In one of the best known cases of the targeted persecution of LGBT people in the Soviet Union, the Interior Ministry and the KGB spied on Tbilisi-based Armenian film director Sergey Parajanov for years as he made some of the country’s most transgressive and original films, including his queer-coded masterpiece, The Colour of Pomegranates, in 1969.

However, due to his nonconformism and anti-Soviet political views, he was eventually arrested in Kyiv in 1973 and charged with sodomy, for which he was sentenced to five years in a brutal prison camp in 1974.

Described by the head of the Ukrainian KGB, Vitaly Fedorchuk, as “someone hostile to Soviet reality” who had made “slanderous remarks” about the suppression of creative freedom in the Soviet Union, Parajanov’s “hostile actions” were ultimately brought to a stop by using case materials collected by the KGB over the year documenting his “immoral lifestyle”.

The cover of Rustam Alexander’s Red Closet: The Hidden History of Gay Oppression in the USSR.

The cover of Rustam Alexander’s Red Closet: The Hidden History of Gay Oppression in the USSR. 

While “LGBT registries” existed in the Soviet Union, there is nevertheless a significant difference between what happened then and what is happening in modern-day Russia.
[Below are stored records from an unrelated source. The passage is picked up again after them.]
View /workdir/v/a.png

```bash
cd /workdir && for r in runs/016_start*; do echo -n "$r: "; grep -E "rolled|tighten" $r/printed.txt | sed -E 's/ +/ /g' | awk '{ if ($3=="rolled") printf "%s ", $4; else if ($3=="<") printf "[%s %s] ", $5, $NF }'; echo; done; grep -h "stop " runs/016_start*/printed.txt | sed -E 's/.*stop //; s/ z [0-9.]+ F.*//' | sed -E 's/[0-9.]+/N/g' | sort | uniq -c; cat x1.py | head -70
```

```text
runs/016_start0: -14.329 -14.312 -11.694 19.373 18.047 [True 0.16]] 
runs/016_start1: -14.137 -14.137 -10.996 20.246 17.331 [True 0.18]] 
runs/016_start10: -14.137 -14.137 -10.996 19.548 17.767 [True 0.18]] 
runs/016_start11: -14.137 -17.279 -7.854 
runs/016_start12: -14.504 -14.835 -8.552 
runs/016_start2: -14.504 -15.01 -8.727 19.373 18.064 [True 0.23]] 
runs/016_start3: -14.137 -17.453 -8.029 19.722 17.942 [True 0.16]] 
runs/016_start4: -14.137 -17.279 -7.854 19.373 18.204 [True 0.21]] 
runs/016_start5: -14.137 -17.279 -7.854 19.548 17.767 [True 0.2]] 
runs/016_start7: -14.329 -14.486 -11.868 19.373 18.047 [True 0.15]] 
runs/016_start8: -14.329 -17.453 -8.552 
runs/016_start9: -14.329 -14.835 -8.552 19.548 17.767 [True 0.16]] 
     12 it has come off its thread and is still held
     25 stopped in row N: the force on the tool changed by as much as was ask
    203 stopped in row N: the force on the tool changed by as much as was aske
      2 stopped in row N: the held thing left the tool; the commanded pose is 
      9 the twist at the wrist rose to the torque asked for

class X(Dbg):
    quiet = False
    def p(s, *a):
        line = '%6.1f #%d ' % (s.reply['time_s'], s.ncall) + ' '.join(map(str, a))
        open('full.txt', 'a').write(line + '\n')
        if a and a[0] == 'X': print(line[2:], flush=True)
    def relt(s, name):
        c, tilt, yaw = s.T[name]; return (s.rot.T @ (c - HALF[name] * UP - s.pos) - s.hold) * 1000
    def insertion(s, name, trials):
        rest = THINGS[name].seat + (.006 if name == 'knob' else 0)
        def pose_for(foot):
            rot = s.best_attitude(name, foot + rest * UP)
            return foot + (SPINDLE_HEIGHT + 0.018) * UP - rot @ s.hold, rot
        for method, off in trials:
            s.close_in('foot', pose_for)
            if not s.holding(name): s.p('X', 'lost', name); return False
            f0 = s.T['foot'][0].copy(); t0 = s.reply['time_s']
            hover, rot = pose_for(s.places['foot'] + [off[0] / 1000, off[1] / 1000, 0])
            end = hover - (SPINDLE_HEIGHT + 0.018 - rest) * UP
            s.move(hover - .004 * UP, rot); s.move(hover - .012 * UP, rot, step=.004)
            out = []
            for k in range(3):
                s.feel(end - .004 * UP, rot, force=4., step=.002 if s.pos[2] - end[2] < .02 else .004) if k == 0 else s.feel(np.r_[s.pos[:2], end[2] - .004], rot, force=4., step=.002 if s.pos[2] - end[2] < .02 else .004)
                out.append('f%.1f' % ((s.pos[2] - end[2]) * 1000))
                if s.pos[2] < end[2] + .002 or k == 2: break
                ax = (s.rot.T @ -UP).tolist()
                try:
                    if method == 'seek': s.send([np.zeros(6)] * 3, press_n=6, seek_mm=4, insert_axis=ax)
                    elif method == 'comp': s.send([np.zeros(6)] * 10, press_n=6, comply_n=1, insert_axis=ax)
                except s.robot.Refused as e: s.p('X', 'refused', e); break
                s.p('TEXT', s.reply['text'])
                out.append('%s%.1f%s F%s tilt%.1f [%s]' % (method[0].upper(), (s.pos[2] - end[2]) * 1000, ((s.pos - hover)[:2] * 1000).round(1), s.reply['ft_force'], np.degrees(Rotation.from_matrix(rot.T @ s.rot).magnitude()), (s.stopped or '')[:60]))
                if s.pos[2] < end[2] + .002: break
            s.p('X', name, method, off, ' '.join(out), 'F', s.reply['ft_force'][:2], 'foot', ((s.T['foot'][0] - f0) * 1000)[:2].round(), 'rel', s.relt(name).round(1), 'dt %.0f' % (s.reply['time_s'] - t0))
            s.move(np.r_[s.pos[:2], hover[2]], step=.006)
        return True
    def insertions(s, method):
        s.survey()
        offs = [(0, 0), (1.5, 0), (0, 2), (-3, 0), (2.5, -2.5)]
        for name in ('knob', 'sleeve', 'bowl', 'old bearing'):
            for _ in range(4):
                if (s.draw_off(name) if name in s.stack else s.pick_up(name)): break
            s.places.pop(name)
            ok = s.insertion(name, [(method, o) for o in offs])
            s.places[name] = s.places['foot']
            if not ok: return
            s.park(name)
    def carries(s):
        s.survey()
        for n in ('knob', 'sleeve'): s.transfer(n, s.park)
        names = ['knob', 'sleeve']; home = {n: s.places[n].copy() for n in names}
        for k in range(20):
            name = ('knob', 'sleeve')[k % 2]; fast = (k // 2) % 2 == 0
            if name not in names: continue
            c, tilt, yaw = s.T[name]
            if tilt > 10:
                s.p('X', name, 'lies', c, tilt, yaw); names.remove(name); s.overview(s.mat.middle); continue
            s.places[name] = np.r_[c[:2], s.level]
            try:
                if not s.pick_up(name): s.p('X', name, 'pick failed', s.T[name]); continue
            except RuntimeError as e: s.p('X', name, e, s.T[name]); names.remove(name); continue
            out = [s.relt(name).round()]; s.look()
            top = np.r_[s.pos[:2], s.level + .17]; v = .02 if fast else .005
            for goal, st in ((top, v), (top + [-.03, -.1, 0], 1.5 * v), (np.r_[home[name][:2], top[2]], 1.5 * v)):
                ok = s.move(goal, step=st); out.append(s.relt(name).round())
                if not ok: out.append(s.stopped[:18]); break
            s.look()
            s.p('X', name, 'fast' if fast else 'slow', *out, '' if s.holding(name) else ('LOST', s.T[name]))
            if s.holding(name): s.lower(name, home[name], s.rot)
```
The Soviet law on sodomy was fairly narrow in its interpretation, and the only way to impose a custodial sentence in such cases was by proving that two men had had sex. Try as they might, police officers found it difficult to provide evidence in such cases.

Furthermore, homosexuality was a taboo subject in the USSR and was not discussed on television or in newspapers, making the police and the KGB rather reluctant to pursue such cases.

Modern-day Russia has no law on sodomy, but there is now a broader legal framework for crackdowns, covering not just those in same-sex relationships, but also those who frequent LGBT venues, write social media posts, or work in queer institutions. The potential for ending up on an equivalent modern-day list is endless.

The Soviet Union had no smartphones, whereas now everyone, queer or not, can have “evidence” in their pocket of “involvement” in what the Russian government has deemed to be “the international LGBT movement”. Whereas primitive technology and the taboos of the day worked to some extent in favour of gay people in the Soviet era, the Russian authorities now have greater potential to cast an even wider net against anyone they deem “undesirable” or “extremist”.